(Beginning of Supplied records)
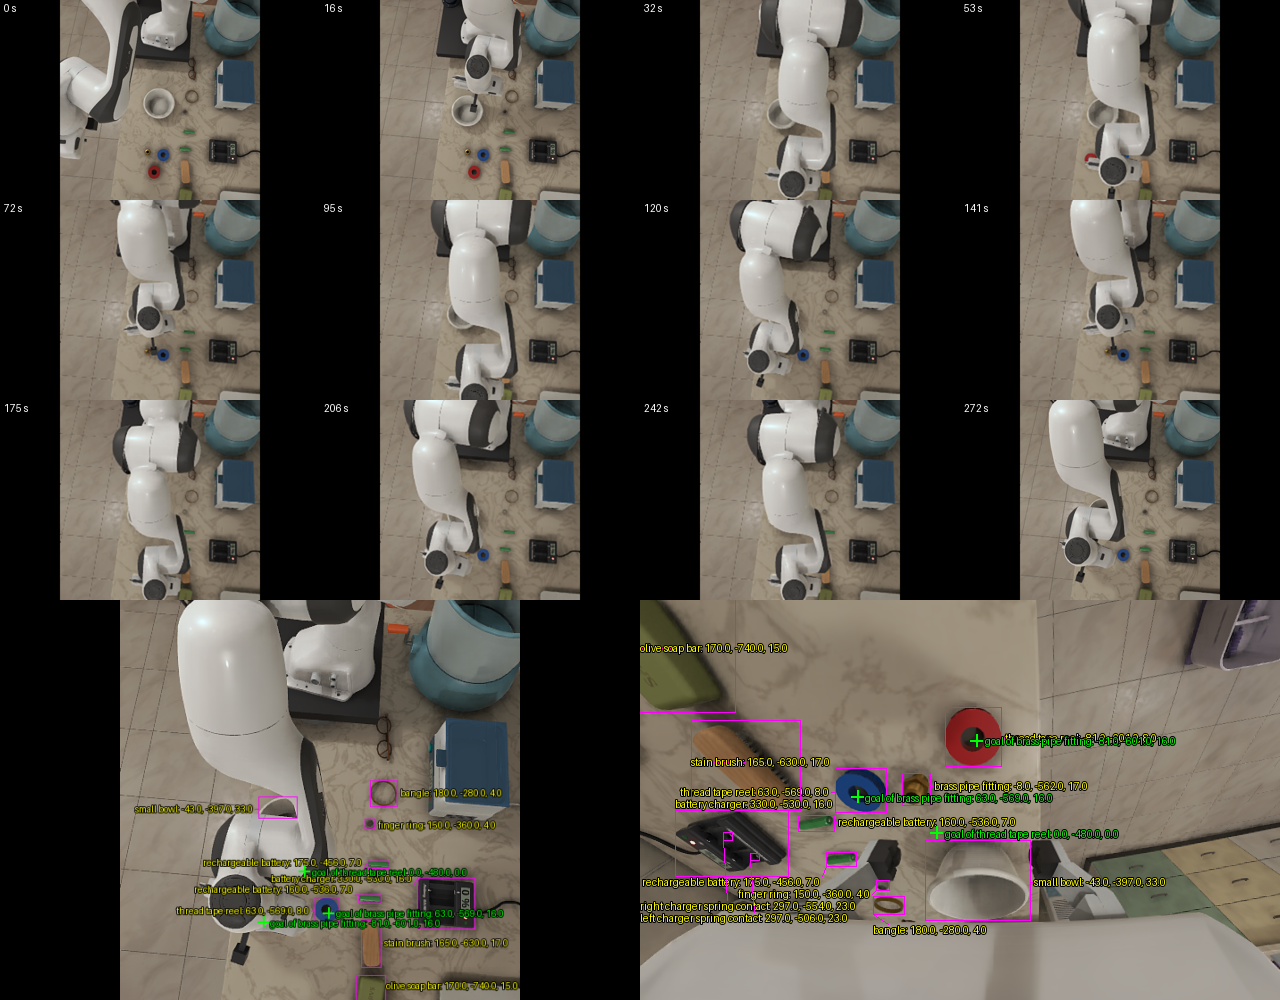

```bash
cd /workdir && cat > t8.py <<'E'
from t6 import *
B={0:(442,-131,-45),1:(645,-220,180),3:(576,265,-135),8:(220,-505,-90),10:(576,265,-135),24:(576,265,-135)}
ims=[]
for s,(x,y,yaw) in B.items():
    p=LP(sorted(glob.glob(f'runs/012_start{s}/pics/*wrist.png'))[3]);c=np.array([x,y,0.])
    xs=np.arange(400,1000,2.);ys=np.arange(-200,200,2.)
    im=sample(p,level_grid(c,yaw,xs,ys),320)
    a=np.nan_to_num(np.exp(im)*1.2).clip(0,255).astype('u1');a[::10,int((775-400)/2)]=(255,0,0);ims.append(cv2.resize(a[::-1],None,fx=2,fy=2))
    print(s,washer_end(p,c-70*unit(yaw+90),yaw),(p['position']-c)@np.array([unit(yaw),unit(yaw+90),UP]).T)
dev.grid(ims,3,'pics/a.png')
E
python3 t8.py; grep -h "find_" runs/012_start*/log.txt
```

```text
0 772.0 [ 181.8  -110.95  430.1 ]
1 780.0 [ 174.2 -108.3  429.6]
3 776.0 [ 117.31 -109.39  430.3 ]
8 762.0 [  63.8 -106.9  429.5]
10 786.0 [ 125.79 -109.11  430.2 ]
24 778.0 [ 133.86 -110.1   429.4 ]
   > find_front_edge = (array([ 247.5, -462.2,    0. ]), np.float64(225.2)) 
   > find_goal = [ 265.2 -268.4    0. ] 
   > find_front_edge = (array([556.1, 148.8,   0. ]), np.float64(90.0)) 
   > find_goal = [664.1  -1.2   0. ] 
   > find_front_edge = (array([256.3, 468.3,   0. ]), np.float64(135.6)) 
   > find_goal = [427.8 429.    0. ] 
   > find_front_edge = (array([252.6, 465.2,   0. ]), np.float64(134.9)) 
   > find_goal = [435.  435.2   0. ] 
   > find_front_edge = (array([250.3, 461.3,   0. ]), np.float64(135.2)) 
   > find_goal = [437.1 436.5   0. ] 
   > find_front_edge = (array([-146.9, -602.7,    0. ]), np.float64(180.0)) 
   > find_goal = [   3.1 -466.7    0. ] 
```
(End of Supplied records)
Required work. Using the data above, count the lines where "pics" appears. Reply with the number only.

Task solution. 2